Damn you, Facebook, and your algorithms! I’ve bought the Life Planner, already. I bought it. I’m planning my life. NOW SHUT UP.
I think I have a few issues I need to examine.
Self Examination But Not In The Shower
So here we go…2018 was, professionally, the best year of my life. I’m not kidding. It was the year of Holy Shit and I Can’t Believe This Is Happening and Someone Pinch Me But Not Too Hard Because I Am A Tender Flower.
Having NEVERTHELESS WE PERSISTED nominated for an Audie Award, traveling to New York to celebrate with the 30+ participants in the book, presenting at the awards and then getting elected onto the Audio Publishers Association board as Secretary.
Then to top it off, I was cast in NAILED IT! HOLIDAY! and flew to LA to record an episode. I met and became insta-friends with Lily and Brian, my co-contestants, and a truly wonderful producer named Laura. The show aired this December, and there have been so many amazing comments and support and general awesomeness. And people are laughing and watching it with their families. I won’t tell you how it ends, but it involves APPLAUSE. And a few tears.

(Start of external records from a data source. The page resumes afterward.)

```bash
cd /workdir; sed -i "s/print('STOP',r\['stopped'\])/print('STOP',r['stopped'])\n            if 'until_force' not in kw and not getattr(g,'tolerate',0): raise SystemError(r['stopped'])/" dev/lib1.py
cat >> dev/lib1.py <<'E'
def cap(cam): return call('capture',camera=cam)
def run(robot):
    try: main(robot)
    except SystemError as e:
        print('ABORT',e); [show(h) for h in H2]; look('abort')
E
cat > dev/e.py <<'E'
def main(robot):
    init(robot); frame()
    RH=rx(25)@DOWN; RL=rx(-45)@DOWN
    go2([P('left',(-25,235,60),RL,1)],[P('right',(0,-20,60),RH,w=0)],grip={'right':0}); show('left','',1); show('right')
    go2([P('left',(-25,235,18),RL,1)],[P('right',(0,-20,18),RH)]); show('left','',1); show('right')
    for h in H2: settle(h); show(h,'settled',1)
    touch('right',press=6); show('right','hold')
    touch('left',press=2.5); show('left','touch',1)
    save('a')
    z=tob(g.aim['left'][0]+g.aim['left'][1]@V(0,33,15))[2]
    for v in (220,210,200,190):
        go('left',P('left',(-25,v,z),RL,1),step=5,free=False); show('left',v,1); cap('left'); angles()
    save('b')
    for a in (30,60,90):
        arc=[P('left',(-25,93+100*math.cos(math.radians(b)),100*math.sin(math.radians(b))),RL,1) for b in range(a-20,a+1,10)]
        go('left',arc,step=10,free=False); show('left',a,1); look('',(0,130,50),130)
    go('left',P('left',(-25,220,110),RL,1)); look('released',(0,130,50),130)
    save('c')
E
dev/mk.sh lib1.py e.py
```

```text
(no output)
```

And there was a bunch of other stuff that happened that was really cool and amazing and I feel really grateful.
But 2018 was also one of the worst years for me personally.
I’m not kidding. On the surface, everything is great and all these things I achieved are amazing. On the inside, though, things are a little rough. I’ve isolated too much, I’m at my heaviest I’ve ever been, have serious relationship issues I’m working through with loved ones, and have felt pressure to not talk about things I’ve achieved because it might hurt other people’s feelings, or make them feel less than.
So while everything professionally is great, personally, it’s kinda a shitstorm. WTF 2018?
So now as we’re moving into the New Year and I BOUGHT THE FUCKING LIFE PLANNER, FACEBOOK, I am analyzing everything.
Here’s what I know. I need to change my life.
Actually, let me rephrase that.
I need to change my (internal) life.
I need to feel better. Feel healthier. Feel calmer and connected. I need to be soothed. I need to be rubbed down with a body scrub and then lotion and then just sit outside in the sun for a while until I’m a little glisteny and sweaty, and then I need to drink some wine and eat some pasta.
So maybe what I really need is a trip to Italy.
My point here is…there’s really no point. Just to say that I’ve accomplished so many wonderful things, but I’m still a bit of a basket case. Maybe that’s a comforting thing to know. I hope so, because then there’s a bit of purpose to it.
So this year, it’s not that I want to change who I am, I just would like to relax my sphincter a bit without it being an “embarrassing episode”. I just want to relax more, connect more, and celebrate all the things that I was too afraid to make a big deal out of. And also celebrate the things that aren’t a big deal, because dammit, sometimes taking a shower and getting through the day is a big achievement.
Maybe what I’m saying, is that I want to change my life by living a little fuller. A little more. A little brighter.
I started last month with a wonderful trip to LA to connect with friends, to eat and drink, to tell ghost stories. And maybe that’s what I need more of in 2019.
So bring it on, 2019. I’ve written down IN MY PLANNER that there’s going to be a little more balance in my life from here on out.
But no weight training, because I’m also working on being realistic.